Numerical Differentiation and Integration

Finite Differences

Approximate derivatives using function values at discrete points.

Central Difference

f'(x) ≈ (f(x+h) - f(x-h)) / (2h)

Error: O(h²). Second-order accurate — much better than forward/backward.

Higher-Order Formulas

Using more points increases accuracy:

f'(x) ≈ (-f(x+2h) + 8f(x+h) - 8f(x-h) + f(x-2h)) / (12h)

Error: O(h⁴). Fourth-order central difference.

Optimal Step Size

Two competing errors:

Truncation error: ∝ h^p (decreases with smaller h)
Rounding error: ∝ ε/h (increases with smaller h)

Optimal h minimizes total error. For central differences: h_opt ≈ ε^(1/3) ≈ 6×10⁻⁶ for f64.

Automatic Differentiation vs Finite Differences

Finite differences: Simple but approximate.

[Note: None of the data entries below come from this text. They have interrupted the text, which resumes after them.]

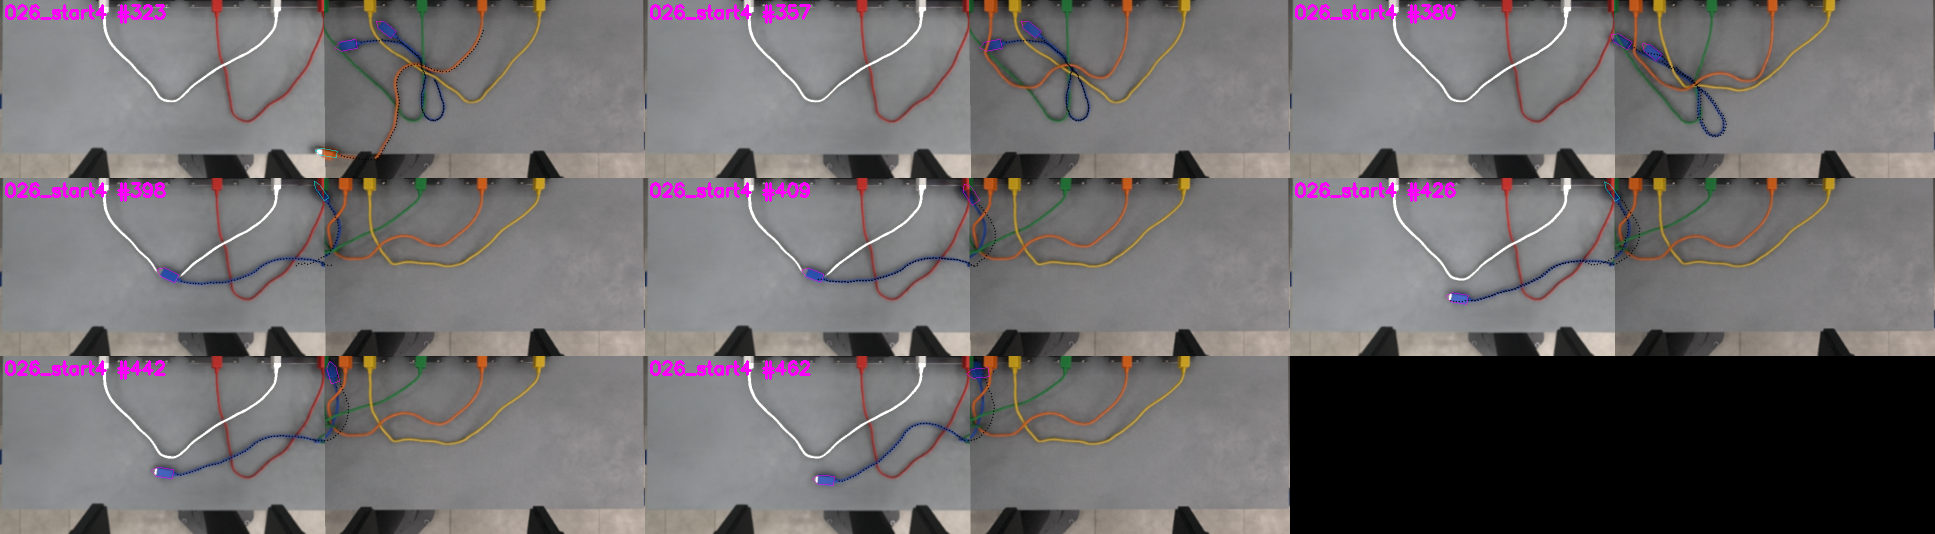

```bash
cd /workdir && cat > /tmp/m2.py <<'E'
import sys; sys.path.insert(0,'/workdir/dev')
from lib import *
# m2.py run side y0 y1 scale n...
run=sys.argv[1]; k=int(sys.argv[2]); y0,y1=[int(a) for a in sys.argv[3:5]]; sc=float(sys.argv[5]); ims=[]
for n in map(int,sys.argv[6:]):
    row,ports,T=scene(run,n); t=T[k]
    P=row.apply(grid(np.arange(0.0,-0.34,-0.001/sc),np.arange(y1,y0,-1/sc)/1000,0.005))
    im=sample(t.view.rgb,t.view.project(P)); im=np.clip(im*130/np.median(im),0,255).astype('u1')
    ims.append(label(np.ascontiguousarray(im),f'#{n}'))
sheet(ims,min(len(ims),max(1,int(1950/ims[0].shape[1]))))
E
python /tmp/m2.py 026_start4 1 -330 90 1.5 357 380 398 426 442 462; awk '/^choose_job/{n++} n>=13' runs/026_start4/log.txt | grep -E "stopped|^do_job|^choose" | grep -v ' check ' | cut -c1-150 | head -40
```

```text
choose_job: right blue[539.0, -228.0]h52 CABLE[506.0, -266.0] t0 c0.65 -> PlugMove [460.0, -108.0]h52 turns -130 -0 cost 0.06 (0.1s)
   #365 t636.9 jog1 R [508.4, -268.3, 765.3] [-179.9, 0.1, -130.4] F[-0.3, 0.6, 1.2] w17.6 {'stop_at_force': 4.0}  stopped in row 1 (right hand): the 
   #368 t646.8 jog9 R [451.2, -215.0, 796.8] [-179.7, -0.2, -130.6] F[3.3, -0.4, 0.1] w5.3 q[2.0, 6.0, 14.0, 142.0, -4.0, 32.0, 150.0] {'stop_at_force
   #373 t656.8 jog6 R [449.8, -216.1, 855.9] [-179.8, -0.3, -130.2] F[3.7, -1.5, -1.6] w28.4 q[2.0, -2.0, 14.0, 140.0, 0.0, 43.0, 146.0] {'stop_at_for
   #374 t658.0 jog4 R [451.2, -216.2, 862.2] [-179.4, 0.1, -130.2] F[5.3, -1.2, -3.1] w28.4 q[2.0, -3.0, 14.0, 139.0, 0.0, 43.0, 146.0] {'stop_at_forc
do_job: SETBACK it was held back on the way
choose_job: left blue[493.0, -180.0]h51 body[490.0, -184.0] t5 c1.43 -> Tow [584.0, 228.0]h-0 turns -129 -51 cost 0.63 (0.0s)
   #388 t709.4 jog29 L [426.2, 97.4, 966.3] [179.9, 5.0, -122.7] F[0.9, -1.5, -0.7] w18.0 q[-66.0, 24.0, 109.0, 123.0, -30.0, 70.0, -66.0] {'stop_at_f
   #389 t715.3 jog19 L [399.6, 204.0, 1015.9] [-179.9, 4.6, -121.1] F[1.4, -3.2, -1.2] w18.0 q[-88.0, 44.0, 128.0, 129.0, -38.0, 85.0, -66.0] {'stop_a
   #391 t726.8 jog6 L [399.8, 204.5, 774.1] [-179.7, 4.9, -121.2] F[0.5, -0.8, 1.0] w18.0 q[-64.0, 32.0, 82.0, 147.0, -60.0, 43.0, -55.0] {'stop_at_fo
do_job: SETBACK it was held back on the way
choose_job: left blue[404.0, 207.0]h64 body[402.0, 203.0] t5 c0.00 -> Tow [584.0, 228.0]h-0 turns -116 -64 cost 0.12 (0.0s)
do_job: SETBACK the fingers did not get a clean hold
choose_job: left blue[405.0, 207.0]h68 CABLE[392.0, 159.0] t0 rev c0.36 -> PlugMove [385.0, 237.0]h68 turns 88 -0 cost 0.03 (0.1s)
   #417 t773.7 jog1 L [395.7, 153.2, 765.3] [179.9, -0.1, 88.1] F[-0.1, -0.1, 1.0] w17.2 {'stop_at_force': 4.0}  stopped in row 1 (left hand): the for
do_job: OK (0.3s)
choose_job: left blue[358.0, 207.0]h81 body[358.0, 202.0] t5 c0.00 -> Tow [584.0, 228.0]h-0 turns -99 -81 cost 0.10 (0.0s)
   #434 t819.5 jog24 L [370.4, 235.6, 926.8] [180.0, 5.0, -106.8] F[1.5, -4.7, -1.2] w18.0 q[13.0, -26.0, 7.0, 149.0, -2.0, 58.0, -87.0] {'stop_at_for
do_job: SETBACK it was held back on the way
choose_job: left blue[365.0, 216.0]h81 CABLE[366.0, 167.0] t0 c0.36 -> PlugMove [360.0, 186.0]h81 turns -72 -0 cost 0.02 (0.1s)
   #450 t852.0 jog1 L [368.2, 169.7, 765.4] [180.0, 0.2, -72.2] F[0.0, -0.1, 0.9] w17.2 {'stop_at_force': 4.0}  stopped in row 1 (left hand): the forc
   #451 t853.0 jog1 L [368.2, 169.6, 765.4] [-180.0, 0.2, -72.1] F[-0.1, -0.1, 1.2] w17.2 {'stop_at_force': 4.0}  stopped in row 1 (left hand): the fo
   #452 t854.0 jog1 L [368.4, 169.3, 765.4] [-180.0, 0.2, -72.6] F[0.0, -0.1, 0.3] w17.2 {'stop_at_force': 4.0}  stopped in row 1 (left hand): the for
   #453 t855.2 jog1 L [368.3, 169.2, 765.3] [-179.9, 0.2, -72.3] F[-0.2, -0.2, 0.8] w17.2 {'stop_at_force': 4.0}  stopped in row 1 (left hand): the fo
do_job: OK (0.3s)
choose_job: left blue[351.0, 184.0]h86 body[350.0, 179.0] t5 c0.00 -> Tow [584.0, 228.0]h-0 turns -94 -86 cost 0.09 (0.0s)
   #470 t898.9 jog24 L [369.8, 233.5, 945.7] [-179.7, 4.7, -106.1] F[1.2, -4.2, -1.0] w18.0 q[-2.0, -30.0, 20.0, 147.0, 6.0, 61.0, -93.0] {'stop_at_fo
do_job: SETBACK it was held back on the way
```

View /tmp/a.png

Choosing h is tricky. O(n) evaluations for gradient in ℝⁿ.

Automatic differentiation (AD): Exact (to machine precision). No step size issues. Forward mode: O(n) for gradient. Reverse mode (backpropagation): O(1) gradient computations regardless of n. AD is preferred in modern ML frameworks.

Richardson Extrapolation

Improve accuracy by combining approximations at different step sizes.

If A(h) ≈ A + c₁h^p + c₂h^(p+1) + ..., then:

A_improved = (2^p · A(h/2) - A(h)) / (2^p - 1)

Error becomes O(h^(p+1)) — one order higher.

Example: Central difference has error O(h²). Richardson with h and h/2:

f'_improved = (4·f'(h/2) - f'(h)) / 3

gives O(h⁴) accuracy.

Can be applied repeatedly to build a Richardson table (Neville-like).

Numerical Integration (Quadrature)

Newton-Cotes Formulas

Integrate by interpolating with a polynomial on equally spaced points, then integrating the polynomial.

Trapezoidal Rule (linear interpolation):

∫ₐᵇ f(x)dx ≈ (b-a)/2 · (f(a) + f(b))

Error: O(h³f''), where h = b - a.

Composite trapezoidal (n subintervals, h = (b-a)/n):

∫ₐᵇ f(x)dx ≈ h/2 · (f(x₀) + 2f(x₁) + 2f(x₂) + ... + 2f(xₙ₋₁) + f(xₙ))

Error: O(h²).

Simpson's Rule (quadratic interpolation):

∫ₐᵇ f(x)dx ≈ (b-a)/6 · (f(a) + 4f((a+b)/2) + f(b))

Error: O(h⁵f⁴). Exact for polynomials up to degree 3 (one degree higher than expected!).

Composite Simpson (n subintervals, n even):

∫ₐᵇ f(x)dx ≈ h/3 · (f(x₀) + 4f(x₁) + 2f(x₂) + 4f(x₃) + ... + 4f(xₙ₋₁) + f(xₙ))

Error: O(h⁴).

Simpson's 3/8 Rule: Uses cubic interpolation on 4 points.

Gaussian Quadrature

Choose both nodes and weights optimally (not restricted to equal spacing).

∫₋₁¹ f(x)dx ≈ Σᵢ₌₁ⁿ wᵢ f(xᵢ)

Gauss-Legendre: Nodes are roots of Legendre polynomials. Exact for polynomials up to degree 2n-1 using only n points. Double the accuracy of Newton-Cotes with the same number of evaluations.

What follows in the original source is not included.